Rev Dr Raymond Pelly

THE WAY OF CHRIST Being Truthful in a Time of Meaninglessness

We do not want you to be unaware … of the affliction we experienced…: for we were so utterly, unbearably crushed that we despaired of life itself. Paul, 2 Corinthians 1:8

He said not: Thou shalt not be tempted, that shalt not be travailed, thou shalt not be afflicted; but He said: Thou shalt not be overcome. Julian of Norwich, Revelations of Divine Love LXVIII

One way of getting a handle on this question of whether Jesus makes a real difference to our lives is to give it some gutsy focus (or testing ground). The one I propose is how we move (if we do) from being a victim to becoming a victim-survivor. What is meant by that will emerge as we go along. In fact (& I mean this literally), moving along, keeping going, seeing ourselves as pilgrims, is central to the ‘movement’ I’m going to be talking about. In this, I will speak personally, but also in a way that, I trust, will draw in the experience of others.

My personal experience was at once personal & social. The personal bit was to lose two children, one by cot death in 1965, Gail, & another, Cathy, by drowning in 1984. In neither case was there any convincing explanation of how either child, one aged 3 months, the other nearly 17, came to die. In the case of Cathy, a thorough police inquiry was deployed. Had she been attacked by a swan? There was a nest nearby in the River Dart where she drowned. Or was she murdered? There was a suspect, but not enough evidence to convict; & I had the weird experience of being driven by this individual, who had become a taxi driver, for 40 minutes across the Devon landscape.

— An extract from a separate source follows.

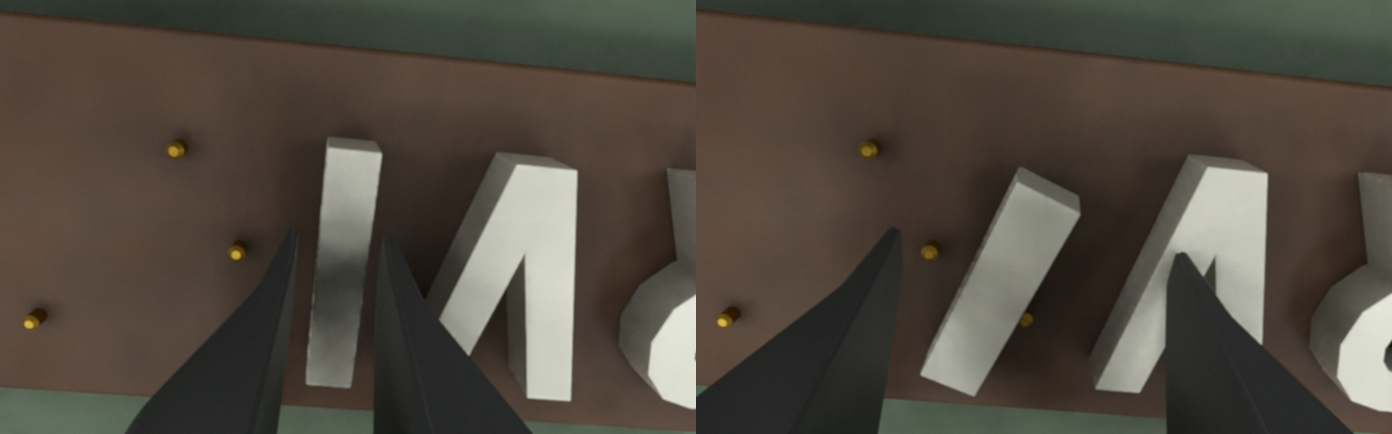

All this was compounded by the ending of my first (20 year) marriage in 1984, a marriage that had begun & ended with a death; with a partner who turned out to be a manic depressive & largely unpredictable from one moment to the next. 1984, further, was the year when my job as Warden (= Principal) of St.John’s College in Auckland came to an end after eight years of killingly hard work & with a family disintegrating around me. Nobody in the Church wanted to know me.

If that was my personal story of meaninglessness, the social side of it can be sketched very briefly. Aged 18, I did two years of National Service in the Army, most of it on active duty in Cyprus (a place I re-visited in April this year) where, in the ‘emergency’ (95 UK soldiers killed), I saw a whole society falling apart, people killing each other & etc.. Subsequently, partly as a way of finding out what had happened in my own lifetime (I was born in 1938), I began to look into European History, in particular the Holocaust, that outbreak of barbarism, this abyss of evil, at the heart of Western civilization.

These were questions, I felt, that I personally, & that we collectively, had to face & work at. So rather like a navvy in a leaking ship, I resolved to go down into the bilges, to see if I could find the leaks, & do my bit to plug them. This, if you like, is what a theologian does.

I.

By 1995 I felt able to begin the task of writing about – & making sense of – all of the above. In an extended reflection called, ‘Touched by the Wounds’, I began by comparing writing a book like this to putting up a tent in a high wind. I went on:

‘On any street in any town there will be people who have lost children, been betrayed by colleagues, friends or spouses, whose careers have been destroyed by ‘downsizing’ or ‘re-structuring’, whose lives have been ruined by accident or illness, who have been abused or raped, whose families have disintegrated under the impact of enforced re-locations. Bomb attacks, air crashes, earthquakes, fires, crime, poverty, prejudice. Not the tragedy of classical drama or high art, but the tragedy of the everyday …’

I then asked:

‘Suppose we commit ourselves to recovery, what will this involve? Can there be recovery of a shattered life? I concluded that there are three areas of potential recovery. In the high winds of bewilderment, rage & moral confusion, certain pegs or markers can be hammered into the ground.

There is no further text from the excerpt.